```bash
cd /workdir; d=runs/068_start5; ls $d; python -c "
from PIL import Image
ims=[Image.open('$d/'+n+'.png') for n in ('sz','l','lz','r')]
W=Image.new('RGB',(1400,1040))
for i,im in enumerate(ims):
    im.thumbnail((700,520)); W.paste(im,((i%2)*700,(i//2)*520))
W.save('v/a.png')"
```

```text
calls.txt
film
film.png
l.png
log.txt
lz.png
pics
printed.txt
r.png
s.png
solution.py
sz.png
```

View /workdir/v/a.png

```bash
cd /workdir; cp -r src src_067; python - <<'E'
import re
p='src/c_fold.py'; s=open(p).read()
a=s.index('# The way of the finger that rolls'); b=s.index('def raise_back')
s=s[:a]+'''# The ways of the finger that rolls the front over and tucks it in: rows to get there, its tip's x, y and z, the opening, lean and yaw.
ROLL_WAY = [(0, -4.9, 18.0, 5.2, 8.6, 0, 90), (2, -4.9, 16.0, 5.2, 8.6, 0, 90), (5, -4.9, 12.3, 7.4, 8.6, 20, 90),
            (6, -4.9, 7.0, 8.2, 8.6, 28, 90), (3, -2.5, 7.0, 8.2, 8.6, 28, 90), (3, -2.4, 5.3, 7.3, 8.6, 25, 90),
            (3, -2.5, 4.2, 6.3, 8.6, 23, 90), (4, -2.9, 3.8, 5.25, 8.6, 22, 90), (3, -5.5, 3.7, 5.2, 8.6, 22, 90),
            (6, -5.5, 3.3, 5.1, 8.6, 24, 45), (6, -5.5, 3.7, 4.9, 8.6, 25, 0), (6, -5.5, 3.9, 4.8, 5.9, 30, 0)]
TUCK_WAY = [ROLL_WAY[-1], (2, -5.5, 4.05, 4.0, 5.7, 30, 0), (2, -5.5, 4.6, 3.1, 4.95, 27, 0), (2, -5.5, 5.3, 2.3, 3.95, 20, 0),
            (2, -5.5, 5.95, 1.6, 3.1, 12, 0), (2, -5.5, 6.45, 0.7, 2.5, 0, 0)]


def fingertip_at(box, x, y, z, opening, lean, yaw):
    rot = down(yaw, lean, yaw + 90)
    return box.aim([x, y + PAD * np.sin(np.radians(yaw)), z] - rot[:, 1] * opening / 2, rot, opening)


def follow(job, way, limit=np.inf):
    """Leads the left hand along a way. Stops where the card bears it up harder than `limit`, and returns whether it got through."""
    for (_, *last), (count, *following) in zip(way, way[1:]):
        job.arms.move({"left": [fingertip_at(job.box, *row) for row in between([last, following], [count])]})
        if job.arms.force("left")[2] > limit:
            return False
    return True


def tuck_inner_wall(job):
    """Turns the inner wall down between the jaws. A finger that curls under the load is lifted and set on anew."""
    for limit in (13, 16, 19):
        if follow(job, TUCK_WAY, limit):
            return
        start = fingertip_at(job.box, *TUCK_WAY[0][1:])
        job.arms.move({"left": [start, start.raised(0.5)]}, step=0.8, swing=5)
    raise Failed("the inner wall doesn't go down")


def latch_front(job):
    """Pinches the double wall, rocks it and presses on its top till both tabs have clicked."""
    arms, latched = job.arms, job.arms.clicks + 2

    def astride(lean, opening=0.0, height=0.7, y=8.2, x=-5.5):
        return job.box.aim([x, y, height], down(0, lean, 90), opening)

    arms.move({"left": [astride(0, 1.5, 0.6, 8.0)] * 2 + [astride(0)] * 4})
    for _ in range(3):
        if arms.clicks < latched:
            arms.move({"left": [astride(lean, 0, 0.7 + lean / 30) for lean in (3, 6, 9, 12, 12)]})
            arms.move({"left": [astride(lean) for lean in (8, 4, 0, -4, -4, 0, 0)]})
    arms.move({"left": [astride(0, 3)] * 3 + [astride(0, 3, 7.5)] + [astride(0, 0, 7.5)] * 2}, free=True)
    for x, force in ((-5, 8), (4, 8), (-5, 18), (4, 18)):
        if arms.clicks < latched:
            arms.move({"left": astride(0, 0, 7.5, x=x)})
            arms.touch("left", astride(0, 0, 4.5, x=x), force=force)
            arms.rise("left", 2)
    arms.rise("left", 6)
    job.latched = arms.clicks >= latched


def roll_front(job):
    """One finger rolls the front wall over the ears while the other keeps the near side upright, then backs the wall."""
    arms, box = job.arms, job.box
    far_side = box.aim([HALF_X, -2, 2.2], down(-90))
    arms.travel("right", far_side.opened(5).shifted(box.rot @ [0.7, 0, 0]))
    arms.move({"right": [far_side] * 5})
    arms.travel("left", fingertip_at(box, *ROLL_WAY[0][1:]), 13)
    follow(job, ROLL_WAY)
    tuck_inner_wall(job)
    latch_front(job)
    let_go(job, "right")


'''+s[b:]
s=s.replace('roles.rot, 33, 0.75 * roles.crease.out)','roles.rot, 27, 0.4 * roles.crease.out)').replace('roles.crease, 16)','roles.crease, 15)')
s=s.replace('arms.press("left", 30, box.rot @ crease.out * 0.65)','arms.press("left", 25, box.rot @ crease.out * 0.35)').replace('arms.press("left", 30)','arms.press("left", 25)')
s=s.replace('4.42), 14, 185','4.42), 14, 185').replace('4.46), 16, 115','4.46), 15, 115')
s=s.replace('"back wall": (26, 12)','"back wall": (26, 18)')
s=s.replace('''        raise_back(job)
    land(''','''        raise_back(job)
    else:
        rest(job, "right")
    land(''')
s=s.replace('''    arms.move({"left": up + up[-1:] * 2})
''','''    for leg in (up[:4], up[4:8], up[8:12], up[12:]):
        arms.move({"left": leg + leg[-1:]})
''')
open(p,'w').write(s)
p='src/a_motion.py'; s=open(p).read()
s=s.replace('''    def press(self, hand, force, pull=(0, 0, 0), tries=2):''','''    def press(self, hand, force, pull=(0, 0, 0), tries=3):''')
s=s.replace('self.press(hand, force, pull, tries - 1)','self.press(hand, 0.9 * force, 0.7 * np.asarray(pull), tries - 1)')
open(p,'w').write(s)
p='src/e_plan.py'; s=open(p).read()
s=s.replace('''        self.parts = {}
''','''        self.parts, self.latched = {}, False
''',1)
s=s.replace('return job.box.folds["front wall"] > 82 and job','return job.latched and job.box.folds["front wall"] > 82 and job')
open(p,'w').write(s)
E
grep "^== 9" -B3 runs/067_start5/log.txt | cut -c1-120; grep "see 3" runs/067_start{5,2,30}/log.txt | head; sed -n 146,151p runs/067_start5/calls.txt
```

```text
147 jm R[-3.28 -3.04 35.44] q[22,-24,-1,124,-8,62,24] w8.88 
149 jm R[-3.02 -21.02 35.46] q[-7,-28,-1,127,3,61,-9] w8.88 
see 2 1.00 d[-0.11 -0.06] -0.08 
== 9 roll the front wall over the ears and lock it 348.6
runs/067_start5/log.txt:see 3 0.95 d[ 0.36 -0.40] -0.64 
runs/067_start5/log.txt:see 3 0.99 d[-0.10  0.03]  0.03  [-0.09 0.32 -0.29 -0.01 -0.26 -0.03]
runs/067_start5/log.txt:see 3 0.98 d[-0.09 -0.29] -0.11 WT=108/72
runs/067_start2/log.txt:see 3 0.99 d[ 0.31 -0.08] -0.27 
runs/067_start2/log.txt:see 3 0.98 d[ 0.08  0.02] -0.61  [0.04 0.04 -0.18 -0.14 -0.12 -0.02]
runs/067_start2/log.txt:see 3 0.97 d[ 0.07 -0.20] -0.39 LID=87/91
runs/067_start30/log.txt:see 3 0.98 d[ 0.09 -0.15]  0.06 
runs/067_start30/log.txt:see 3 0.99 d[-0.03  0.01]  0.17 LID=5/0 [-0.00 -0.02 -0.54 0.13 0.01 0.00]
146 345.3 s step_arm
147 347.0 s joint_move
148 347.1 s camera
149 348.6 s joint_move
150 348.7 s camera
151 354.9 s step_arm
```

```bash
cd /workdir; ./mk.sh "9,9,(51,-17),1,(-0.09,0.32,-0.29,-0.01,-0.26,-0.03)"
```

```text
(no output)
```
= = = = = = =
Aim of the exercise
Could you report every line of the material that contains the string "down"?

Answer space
    rot = down(yaw, lean, yaw + 90)
    """Turns the inner wall down between the jaws. A finger that curls under the load is lifted and set on anew."""
    raise Failed("the inner wall doesn't go down")
        return job.box.aim([x, y, height], down(0, lean, 90), opening)
    far_side = box.aim([HALF_X, -2, 2.2], down(-90))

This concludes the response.